The culture of government, of Washington, D.C. and all other federal, state, and local capitals, in other words.

“The welfare state . . . buffers people from any need to behave like civilized human beings . . . .  In the marketplace, a foul-mouthed boor will be fired from his job.  In the welfare state she can remain just as she is — and the checks will keep coming.  In the marketplace, hanging out as a street corner tough all day is a short route to homelessness .  . . .  In the welfare state . . . such a lout can go home to a public housing project, his rent and food paid for by the same pedestrians he has spent the day menacing and insulting . . .”

–James Bidinotto, “Cultural Pollution”

 

“The culture of war . . . is not like the culture of ordinary peace-time life.  It is a culture dominated by fear, blood, and sadism, by irrational actions and preposterous . . . results.  It has more relation to science fiction or to absurdist theater than to actual life.”

— Paul Fussel, “The Culture of War,” in John Denson, editor, The Costs of War, p. 354

 

“What distinguishes man from animals is the insight into the advantages that can be derived from cooperation under the division of labor.  Man curbs his innate instinct of aggression in order to cooperate with other human beings.  The more he wants to improve his material well-being, the more he must expand the system of the division of labor.  Concomitantly he must more and more restrict the sphere in which he resorts to military action.”

Human cooperation under the divison of labor “bursts asunder,” however, when “citizens turn into warriors.”
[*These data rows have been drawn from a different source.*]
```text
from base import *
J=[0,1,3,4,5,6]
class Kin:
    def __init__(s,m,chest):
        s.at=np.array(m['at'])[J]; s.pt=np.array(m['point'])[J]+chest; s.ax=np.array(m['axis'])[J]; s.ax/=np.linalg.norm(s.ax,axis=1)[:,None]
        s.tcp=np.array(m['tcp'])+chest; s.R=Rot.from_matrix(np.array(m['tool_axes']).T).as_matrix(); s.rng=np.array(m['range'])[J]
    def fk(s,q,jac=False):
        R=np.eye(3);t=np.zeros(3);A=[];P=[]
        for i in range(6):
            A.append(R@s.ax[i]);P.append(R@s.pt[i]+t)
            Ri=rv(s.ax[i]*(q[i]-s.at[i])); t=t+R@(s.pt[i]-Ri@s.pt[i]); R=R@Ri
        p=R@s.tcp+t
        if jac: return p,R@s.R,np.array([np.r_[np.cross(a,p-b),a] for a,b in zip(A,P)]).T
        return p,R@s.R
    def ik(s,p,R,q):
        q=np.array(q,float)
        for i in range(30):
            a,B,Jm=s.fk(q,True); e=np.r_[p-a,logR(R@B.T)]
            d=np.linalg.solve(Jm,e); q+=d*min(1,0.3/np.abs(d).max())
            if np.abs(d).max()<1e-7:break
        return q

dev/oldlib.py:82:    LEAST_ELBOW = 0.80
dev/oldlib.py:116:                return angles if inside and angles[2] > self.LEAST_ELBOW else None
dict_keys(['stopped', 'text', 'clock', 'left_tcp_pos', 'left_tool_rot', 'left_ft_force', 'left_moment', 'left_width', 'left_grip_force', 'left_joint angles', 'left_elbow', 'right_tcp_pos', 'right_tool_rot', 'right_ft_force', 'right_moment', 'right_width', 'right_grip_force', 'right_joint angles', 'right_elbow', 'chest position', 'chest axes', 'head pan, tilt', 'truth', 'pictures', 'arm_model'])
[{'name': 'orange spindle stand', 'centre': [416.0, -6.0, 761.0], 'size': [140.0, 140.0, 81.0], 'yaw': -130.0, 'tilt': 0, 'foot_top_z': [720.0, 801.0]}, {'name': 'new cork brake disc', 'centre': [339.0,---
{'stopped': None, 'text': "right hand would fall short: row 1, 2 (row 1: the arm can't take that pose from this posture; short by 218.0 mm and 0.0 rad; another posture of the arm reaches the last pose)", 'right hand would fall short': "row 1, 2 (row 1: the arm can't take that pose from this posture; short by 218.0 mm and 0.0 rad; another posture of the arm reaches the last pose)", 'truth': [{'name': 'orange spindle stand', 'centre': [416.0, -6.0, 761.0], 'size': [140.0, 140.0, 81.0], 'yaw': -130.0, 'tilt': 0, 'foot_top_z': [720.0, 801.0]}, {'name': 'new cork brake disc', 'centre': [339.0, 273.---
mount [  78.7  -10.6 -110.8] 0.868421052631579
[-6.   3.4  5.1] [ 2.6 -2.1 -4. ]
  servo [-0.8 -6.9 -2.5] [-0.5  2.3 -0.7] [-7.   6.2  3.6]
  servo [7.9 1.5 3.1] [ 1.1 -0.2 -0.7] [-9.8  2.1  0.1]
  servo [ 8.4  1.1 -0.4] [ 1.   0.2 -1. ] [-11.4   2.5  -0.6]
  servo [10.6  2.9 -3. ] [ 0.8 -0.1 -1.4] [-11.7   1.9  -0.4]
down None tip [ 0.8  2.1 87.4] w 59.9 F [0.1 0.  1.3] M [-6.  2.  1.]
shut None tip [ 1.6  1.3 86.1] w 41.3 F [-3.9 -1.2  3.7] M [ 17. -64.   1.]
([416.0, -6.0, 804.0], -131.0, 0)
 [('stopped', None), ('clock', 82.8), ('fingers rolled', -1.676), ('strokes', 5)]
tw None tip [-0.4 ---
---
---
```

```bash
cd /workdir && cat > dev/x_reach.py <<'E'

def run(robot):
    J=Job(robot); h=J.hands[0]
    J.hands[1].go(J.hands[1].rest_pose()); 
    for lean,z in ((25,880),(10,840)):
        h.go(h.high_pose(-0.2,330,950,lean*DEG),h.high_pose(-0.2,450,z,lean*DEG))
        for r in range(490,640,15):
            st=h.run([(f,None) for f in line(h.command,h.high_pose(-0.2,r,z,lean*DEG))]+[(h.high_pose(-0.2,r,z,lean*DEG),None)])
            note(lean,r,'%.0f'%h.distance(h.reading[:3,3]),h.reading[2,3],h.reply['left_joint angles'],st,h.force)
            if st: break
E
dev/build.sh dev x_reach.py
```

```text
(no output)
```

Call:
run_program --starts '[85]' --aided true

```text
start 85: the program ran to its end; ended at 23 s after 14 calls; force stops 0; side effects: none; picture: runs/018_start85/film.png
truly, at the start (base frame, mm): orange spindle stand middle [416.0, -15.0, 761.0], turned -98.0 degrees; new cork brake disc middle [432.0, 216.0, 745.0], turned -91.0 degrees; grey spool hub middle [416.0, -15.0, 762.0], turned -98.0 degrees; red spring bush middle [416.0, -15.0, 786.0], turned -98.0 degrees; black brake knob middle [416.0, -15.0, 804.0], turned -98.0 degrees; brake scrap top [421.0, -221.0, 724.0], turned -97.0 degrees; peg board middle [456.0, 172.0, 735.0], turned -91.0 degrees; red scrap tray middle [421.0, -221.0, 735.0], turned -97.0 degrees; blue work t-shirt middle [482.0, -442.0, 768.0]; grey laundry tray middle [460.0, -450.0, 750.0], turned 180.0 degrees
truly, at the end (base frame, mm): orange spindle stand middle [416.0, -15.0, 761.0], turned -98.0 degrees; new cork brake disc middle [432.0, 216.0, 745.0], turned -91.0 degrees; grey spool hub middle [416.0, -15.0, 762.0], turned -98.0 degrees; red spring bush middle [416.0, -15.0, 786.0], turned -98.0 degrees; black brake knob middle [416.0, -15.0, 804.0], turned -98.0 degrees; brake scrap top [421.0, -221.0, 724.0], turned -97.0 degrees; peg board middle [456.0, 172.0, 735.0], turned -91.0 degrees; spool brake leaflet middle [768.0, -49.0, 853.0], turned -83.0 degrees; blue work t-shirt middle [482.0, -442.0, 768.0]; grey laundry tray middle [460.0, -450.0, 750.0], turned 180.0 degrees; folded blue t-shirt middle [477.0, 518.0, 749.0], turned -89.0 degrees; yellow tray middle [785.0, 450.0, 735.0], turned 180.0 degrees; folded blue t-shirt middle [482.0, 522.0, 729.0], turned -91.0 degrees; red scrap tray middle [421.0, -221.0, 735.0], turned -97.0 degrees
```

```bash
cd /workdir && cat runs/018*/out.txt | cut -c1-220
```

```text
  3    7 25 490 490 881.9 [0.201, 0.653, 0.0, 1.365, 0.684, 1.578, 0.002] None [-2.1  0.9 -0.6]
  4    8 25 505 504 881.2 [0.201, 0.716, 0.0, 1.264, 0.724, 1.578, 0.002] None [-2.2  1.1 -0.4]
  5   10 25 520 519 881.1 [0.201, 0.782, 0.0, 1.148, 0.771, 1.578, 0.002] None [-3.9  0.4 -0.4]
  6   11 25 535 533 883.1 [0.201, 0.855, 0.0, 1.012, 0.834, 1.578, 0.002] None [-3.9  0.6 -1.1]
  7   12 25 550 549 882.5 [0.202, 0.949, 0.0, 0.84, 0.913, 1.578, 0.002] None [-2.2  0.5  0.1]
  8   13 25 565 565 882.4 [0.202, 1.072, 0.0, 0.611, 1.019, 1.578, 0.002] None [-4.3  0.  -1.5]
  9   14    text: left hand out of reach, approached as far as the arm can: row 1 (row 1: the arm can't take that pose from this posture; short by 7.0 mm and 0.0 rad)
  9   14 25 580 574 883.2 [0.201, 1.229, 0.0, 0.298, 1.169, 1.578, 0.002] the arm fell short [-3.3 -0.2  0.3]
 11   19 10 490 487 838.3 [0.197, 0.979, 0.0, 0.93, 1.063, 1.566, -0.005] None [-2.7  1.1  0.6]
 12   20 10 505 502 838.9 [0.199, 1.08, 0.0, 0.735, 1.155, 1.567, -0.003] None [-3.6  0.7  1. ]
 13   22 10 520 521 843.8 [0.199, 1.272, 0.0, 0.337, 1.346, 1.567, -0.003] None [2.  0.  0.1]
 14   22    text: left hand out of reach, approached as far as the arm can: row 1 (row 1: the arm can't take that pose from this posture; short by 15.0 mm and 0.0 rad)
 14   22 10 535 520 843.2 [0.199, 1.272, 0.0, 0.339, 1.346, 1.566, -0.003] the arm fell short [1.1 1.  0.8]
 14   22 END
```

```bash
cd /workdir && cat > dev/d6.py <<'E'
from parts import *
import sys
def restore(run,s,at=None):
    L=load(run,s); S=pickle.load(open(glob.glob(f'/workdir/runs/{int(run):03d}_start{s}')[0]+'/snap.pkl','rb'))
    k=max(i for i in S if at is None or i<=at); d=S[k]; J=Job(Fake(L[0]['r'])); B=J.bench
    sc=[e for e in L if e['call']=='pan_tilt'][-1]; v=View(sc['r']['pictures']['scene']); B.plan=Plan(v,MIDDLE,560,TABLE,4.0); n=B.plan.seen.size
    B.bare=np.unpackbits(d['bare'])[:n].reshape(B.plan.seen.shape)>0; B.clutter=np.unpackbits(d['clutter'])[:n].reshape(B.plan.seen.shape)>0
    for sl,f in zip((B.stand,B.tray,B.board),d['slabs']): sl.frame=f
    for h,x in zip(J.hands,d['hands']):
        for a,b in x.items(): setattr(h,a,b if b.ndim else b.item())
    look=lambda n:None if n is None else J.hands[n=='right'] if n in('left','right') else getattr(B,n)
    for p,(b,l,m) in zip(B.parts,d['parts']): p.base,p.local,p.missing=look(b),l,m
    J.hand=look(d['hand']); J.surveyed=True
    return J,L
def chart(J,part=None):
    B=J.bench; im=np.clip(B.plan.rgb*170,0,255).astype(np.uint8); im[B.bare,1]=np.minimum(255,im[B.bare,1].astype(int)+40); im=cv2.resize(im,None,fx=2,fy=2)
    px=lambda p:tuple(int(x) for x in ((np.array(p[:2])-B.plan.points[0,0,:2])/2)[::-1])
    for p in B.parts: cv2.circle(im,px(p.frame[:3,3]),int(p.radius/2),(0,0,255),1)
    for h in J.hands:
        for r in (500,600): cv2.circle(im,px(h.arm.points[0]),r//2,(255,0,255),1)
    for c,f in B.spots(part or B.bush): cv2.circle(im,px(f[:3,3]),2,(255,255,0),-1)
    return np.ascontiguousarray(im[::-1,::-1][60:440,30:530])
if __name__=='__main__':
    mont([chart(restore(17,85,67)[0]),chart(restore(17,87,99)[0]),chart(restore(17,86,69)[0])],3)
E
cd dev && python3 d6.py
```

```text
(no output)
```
–Ludwig von Mises, Human Action, 1998 Scholars Edition, p. 827

This last quote by Mises demonstrates the ass-backwards thinking of all the neocon warmongers who accuse the advocates of peace and commerce as being “isolationists.”  The exact opposite is true: It is war and military aggression that isolates peoples from one another; peace and commerce bring them together for mutual advantage.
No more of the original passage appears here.